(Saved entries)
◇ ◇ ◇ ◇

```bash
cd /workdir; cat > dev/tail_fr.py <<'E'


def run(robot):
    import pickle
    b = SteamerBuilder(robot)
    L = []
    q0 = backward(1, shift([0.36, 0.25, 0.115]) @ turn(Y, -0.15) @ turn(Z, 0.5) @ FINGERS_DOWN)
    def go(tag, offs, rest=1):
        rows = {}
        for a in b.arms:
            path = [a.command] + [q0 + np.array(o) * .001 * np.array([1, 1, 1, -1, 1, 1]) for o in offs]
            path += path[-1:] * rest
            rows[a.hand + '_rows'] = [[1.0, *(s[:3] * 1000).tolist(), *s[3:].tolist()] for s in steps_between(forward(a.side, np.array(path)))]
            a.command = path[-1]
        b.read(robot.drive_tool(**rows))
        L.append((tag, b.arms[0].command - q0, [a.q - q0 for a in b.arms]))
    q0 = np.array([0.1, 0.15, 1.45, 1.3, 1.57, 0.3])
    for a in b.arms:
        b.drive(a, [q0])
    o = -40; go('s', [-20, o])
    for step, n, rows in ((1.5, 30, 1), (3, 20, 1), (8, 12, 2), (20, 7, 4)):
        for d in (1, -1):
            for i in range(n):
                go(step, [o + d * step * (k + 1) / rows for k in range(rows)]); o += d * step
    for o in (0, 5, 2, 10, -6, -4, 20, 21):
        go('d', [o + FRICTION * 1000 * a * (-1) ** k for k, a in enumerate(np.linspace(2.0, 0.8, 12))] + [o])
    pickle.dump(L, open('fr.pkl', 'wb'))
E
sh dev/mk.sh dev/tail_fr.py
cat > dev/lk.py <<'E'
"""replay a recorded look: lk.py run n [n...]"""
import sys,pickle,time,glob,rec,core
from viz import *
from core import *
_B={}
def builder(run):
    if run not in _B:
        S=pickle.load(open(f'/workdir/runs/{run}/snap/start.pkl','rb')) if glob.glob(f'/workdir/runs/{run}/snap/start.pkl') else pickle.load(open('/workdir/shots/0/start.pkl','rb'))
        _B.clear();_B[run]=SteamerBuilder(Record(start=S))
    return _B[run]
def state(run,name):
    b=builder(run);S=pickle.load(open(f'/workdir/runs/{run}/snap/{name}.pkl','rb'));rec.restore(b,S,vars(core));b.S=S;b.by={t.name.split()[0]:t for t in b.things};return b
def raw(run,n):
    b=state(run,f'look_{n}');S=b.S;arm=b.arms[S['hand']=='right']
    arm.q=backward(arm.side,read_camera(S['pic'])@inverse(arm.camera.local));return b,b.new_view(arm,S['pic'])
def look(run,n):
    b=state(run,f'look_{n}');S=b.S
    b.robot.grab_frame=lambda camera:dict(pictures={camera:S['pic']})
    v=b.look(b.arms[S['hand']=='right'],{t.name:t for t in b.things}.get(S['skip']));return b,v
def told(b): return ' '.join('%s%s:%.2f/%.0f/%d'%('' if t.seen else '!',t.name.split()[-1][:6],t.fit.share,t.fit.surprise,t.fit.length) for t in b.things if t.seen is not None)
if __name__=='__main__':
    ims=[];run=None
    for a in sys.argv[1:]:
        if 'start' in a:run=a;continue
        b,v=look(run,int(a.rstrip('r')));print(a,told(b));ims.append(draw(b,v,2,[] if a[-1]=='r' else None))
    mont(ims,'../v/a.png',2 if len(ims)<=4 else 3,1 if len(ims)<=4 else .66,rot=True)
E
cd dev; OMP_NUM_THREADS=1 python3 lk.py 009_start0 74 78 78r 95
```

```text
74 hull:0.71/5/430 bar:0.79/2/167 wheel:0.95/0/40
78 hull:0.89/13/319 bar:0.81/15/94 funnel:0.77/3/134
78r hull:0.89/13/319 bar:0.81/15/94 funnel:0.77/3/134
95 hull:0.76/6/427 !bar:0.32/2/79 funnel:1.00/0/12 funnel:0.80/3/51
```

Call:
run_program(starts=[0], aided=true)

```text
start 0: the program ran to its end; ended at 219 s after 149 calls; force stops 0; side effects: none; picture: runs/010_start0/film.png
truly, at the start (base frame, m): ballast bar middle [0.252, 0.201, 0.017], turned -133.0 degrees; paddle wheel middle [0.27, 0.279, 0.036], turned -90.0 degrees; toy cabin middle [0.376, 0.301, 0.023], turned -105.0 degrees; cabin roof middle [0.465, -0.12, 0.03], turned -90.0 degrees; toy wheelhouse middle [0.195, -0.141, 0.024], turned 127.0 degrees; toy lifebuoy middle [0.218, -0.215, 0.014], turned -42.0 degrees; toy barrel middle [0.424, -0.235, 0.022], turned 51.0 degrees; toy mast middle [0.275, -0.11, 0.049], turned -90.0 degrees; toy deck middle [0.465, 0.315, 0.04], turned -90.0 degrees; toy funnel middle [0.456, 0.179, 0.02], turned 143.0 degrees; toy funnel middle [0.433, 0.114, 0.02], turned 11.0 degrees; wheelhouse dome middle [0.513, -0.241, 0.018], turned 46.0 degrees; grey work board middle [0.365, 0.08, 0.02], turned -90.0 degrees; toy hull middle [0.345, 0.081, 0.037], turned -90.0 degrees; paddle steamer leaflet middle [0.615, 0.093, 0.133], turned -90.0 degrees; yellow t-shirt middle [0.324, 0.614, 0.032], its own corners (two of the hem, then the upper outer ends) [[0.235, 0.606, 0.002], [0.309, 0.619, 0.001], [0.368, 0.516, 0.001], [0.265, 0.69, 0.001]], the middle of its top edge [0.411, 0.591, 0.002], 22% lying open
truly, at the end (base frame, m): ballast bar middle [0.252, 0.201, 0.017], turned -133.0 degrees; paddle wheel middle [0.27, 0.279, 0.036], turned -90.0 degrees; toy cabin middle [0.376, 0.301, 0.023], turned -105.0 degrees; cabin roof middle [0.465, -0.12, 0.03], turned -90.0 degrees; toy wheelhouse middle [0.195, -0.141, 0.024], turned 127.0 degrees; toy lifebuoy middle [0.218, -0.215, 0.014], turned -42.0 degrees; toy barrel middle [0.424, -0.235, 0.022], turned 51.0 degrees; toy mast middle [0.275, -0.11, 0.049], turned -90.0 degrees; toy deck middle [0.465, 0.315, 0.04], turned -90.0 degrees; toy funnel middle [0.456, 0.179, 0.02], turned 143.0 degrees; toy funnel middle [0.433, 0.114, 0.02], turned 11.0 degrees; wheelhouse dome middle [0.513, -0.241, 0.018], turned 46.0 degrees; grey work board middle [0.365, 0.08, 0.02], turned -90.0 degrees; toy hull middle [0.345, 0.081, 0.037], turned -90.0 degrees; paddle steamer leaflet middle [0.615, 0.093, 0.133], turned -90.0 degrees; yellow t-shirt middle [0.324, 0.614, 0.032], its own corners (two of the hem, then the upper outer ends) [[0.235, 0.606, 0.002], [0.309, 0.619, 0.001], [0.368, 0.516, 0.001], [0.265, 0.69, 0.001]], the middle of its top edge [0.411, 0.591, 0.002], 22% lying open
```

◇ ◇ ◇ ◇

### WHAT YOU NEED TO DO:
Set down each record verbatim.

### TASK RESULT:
```bash
cd /workdir; cat > dev/tail_fr.py <<'E'


def run(robot):
    import pickle
    b = SteamerBuilder(robot)
    L = []
    q0 = backward(1, shift([0.36, 0.25, 0.115]) @ turn(Y, -0.15) @ turn(Z, 0.5) @ FINGERS_DOWN)
    def go(tag, offs, rest=1):
        rows = {}
        for a in b.arms:
            path = [a.command] + [q0 + np.array(o) * .001 * np.array([1, 1, 1, -1, 1, 1]) for o in offs]
            path += path[-1:] * rest
            rows[a.hand + '_rows'] = [[1.0, *(s[:3] * 1000).tolist(), *s[3:].tolist()] for s in steps_between(forward(a.side, np.array(path)))]
            a.command = path[-1]
        b.read(robot.drive_tool(**rows))
        L.append((tag, b.arms[0].command - q0, [a.q - q0 for a in b.arms]))
    q0 = np.array([0.1, 0.15, 1.45, 1.3, 1.57, 0.3])
    for a in b.arms:
        b.drive(a, [q0])
    o = -40; go('s', [-20, o])
    for step, n, rows in ((1.5, 30, 1), (3, 20, 1), (8, 12, 2), (20, 7, 4)):
        for d in (1, -1):
            for i in range(n):
                go(step, [o + d * step * (k + 1) / rows for k in range(rows)]); o += d * step
    for o in (0, 5, 2, 10, -6, -4, 20, 21):
        go('d', [o + FRICTION * 1000 * a * (-1) ** k for k, a in enumerate(np.linspace(2.0, 0.8, 12))] + [o])
    pickle.dump(L, open('fr.pkl', 'wb'))
E
sh dev/mk.sh dev/tail_fr.py
cat > dev/lk.py <<'E'
"""replay a recorded look: lk.py run n [n...]"""
import sys,pickle,time,glob,rec,core
from viz import *
from core import *
_B={}
def builder(run):
    if run not in _B:
        S=pickle.load(open(f'/workdir/runs/{run}/snap/start.pkl','rb')) if glob.glob(f'/workdir/runs/{run}/snap/start.pkl') else pickle.load(open('/workdir/shots/0/start.pkl','rb'))
        _B.clear();_B[run]=SteamerBuilder(Record(start=S))
    return _B[run]
def state(run,name):
    b=builder(run);S=pickle.load(open(f'/workdir/runs/{run}/snap/{name}.pkl','rb'));rec.restore(b,S,vars(core));b.S=S;b.by={t.name.split()[0]:t for t in b.things};return b
def raw(run,n):
    b=state(run,f'look_{n}');S=b.S;arm=b.arms[S['hand']=='right']
    arm.q=backward(arm.side,read_camera(S['pic'])@inverse(arm.camera.local));return b,b.new_view(arm,S['pic'])
def look(run,n):
    b=state(run,f'look_{n}');S=b.S
    b.robot.grab_frame=lambda camera:dict(pictures={camera:S['pic']})
    v=b.look(b.arms[S['hand']=='right'],{t.name:t for t in b.things}.get(S['skip']));return b,v
def told(b): return ' '.join('%s%s:%.2f/%.0f/%d'%('' if t.seen else '!',t.name.split()[-1][:6],t.fit.share,t.fit.surprise,t.fit.length) for t in b.things if t.seen is not None)
if __name__=='__main__':
    ims=[];run=None
    for a in sys.argv[1:]:
        if 'start' in a:run=a;continue
        b,v=look(run,int(a.rstrip('r')));print(a,told(b));ims.append(draw(b,v,2,[] if a[-1]=='r' else None))
    mont(ims,'../v/a.png',2 if len(ims)<=4 else 3,1 if len(ims)<=4 else .66,rot=True)
E
cd dev; OMP_NUM_THREADS=1 python3 lk.py 009_start0 74 78 78r 95
```

```text
74 hull:0.71/5/430 bar:0.79/2/167 wheel:0.95/0/40
78 hull:0.89/13/319 bar:0.81/15/94 funnel:0.77/3/134
78r hull:0.89/13/319 bar:0.81/15/94 funnel:0.77/3/134
95 hull:0.76/6/427 !bar:0.32/2/79 funnel:1.00/0/12 funnel:0.80/3/51
```

Call:
run_program(starts=[0], aided=true)

```text
start 0: the program ran to its end; ended at 219 s after 149 calls; force stops 0; side effects: none; picture: runs/010_start0/film.png
truly, at the start (base frame, m): ballast bar middle [0.252, 0.201, 0.017], turned -133.0 degrees; paddle wheel middle [0.27, 0.279, 0.036], turned -90.0 degrees; toy cabin middle [0.376, 0.301, 0.023], turned -105.0 degrees; cabin roof middle [0.465, -0.12, 0.03], turned -90.0 degrees; toy wheelhouse middle [0.195, -0.141, 0.024], turned 127.0 degrees; toy lifebuoy middle [0.218, -0.215, 0.014], turned -42.0 degrees; toy barrel middle [0.424, -0.235, 0.022], turned 51.0 degrees; toy mast middle [0.275, -0.11, 0.049], turned -90.0 degrees; toy deck middle [0.465, 0.315, 0.04], turned -90.0 degrees; toy funnel middle [0.456, 0.179, 0.02], turned 143.0 degrees; toy funnel middle [0.433, 0.114, 0.02], turned 11.0 degrees; wheelhouse dome middle [0.513, -0.241, 0.018], turned 46.0 degrees; grey work board middle [0.365, 0.08, 0.02], turned -90.0 degrees; toy hull middle [0.345, 0.081, 0.037], turned -90.0 degrees; paddle steamer leaflet middle [0.615, 0.093, 0.133], turned -90.0 degrees; yellow t-shirt middle [0.324, 0.614, 0.032], its own corners (two of the hem, then the upper outer ends) [[0.235, 0.606, 0.002], [0.309, 0.619, 0.001], [0.368, 0.516, 0.001], [0.265, 0.69, 0.001]], the middle of its top edge [0.411, 0.591, 0.002], 22% lying open
truly, at the end (base frame, m): ballast bar middle [0.252, 0.201, 0.017], turned -133.0 degrees; paddle wheel middle [0.27, 0.279, 0.036], turned -90.0 degrees; toy cabin middle [0.376, 0.301, 0.023], turned -105.0 degrees; cabin roof middle [0.465, -0.12, 0.03], turned -90.0 degrees; toy wheelhouse middle [0.195, -0.141, 0.024], turned 127.0 degrees; toy lifebuoy middle [0.218, -0.215, 0.014], turned -42.0 degrees; toy barrel middle [0.424, -0.235, 0.022], turned 51.0 degrees; toy mast middle [0.275, -0.11, 0.049], turned -90.0 degrees; toy deck middle [0.465, 0.315, 0.04], turned -90.0 degrees; toy funnel middle [0.456, 0.179, 0.02], turned 143.0 degrees; toy funnel middle [0.433, 0.114, 0.02], turned 11.0 degrees; wheelhouse dome middle [0.513, -0.241, 0.018], turned 46.0 degrees; grey work board middle [0.365, 0.08, 0.02], turned -90.0 degrees; toy hull middle [0.345, 0.081, 0.037], turned -90.0 degrees; paddle steamer leaflet middle [0.615, 0.093, 0.133], turned -90.0 degrees; yellow t-shirt middle [0.324, 0.614, 0.032], its own corners (two of the hem, then the upper outer ends) [[0.235, 0.606, 0.002], [0.309, 0.619, 0.001], [0.368, 0.516, 0.001], [0.265, 0.69, 0.001]], the middle of its top edge [0.411, 0.591, 0.002], 22% lying open
```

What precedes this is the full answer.